Partial Cystectomy
What is a partial cystectomy?
A partial cystectomy is a procedure in which the surgeon
removes part of your bladder, leaving enough of it so it can
still hold enough urine for you to urinate comfortably.
When is it used?
This procedure is used only when you have a cancerous tumor
in your bladder that is not too large. A partial cystectomy
is rarely performed because in most cases bladder cancer
involves several sites in the bladder and the risk of the
cancer returning is much higher when part rather than all of
the bladder is removed.
Examples of alternatives to this procedure are:
- having radiation therapy or chemotherapy
- using a laser to remove the cancer
- choosing not to have treatment while recognizing the
risks of your condition.
You should ask your doctor about these choices.
How do I prepare for a partial cystectomy?
Plan for your care and recovery after the operation. Allow
for time to rest and try to find people to help you with
your day-to-day duties.
For one week before your surgery, do not take aspirin,
ibuprofen (such as Motrin or Advil), or any other
nonprescription pain relievers except for acetaminophen
(such as Tylenol). You may take acetaminophen for pain.
Follow any instructions your doctor may give you. Eat a
light meal, such as soup or salad, the night before the
procedure. Do not eat or drink anything after midnight and
the morning before the procedure. Do not even drink coffee,
tea, or water.
What happens during the procedure?
You will be given general anesthesia. A general anesthetic
will relax your muscles and make you feel as if you are in a
deep sleep. It will prevent you from feeling pain during
the operation.
The doctor will make a cut in the lower part of your abdomen
to expose the bladder and tie off the blood supply to the
area. He or she will remove the affected part of the
bladder and sew the remaining part closed, then close the
cut.
What happens after the procedure?
- You may be in the hospital for 1 to 5 days.
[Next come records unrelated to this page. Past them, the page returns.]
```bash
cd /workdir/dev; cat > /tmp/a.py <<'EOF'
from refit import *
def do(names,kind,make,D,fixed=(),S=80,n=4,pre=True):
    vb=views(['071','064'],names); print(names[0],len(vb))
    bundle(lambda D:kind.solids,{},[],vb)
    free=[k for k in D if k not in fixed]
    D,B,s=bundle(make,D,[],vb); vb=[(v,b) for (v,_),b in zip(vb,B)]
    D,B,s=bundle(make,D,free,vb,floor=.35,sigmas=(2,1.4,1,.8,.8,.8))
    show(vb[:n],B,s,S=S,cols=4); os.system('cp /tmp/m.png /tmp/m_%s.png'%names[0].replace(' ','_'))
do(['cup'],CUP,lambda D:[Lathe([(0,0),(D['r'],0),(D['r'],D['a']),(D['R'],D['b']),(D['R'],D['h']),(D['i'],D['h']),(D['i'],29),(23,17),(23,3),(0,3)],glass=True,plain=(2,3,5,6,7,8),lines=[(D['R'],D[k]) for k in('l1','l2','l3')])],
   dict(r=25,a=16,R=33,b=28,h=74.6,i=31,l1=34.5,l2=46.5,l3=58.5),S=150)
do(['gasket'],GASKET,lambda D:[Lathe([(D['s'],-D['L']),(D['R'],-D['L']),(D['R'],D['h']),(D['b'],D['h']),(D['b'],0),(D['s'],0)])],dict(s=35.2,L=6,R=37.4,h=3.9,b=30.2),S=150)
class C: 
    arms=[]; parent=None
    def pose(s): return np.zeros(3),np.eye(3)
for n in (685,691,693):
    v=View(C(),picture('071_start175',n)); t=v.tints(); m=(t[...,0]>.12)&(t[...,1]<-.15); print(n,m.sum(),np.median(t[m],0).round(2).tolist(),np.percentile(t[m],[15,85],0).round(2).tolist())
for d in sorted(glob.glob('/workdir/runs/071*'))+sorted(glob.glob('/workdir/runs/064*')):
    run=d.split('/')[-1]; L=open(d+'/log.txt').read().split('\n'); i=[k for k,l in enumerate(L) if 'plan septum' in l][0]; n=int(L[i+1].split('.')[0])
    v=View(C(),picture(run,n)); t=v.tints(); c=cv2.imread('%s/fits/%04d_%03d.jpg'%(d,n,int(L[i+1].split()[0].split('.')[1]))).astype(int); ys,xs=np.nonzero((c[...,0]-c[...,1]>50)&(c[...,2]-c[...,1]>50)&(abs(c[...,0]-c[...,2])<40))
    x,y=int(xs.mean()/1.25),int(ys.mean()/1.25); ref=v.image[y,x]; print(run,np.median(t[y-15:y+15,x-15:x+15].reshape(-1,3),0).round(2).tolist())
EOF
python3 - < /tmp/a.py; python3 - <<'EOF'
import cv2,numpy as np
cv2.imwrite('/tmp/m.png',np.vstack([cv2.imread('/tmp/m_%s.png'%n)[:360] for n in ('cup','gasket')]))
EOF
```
- A catheter will be used to allow urine to drain while the
bladder heals.
- The cuts may drain for a few days.
- Your bladder may not hold as much urine as it used to,
and you may need to urinate more often. Over time,
though, the bladder may stretch and hold more urine.
Ask your doctor what steps you should take and when you
should come back for a checkup.
What are the benefits of this procedure?
You may no longer have cancer and its side affects.
What are the risks associated with this procedure?
- There are some risks when you have general anesthesia.
Discuss these risks with your doctor.
- Urine may leak from the cut in the bladder.
- The ureters (tubes that connect the kidneys to the
bladder) may be cut or damaged.
- One or both ureters may need to be reattached to the
bladder.
- The intestines could be damaged and require surgical
repair.
- The operation may not remove all the cancer, and the
cancer may grow back.
- You may need further treatment.
- Bleeding and infection may occur.
You should ask your doctor how these risks apply to you.
When should I call the doctor?
Call the doctor immediately if:
- You develop a fever.
- You develop nausea or vomiting.
Call the doctor during office hours if:
- You have questions about the procedure or its result.
- You want to make another appointment.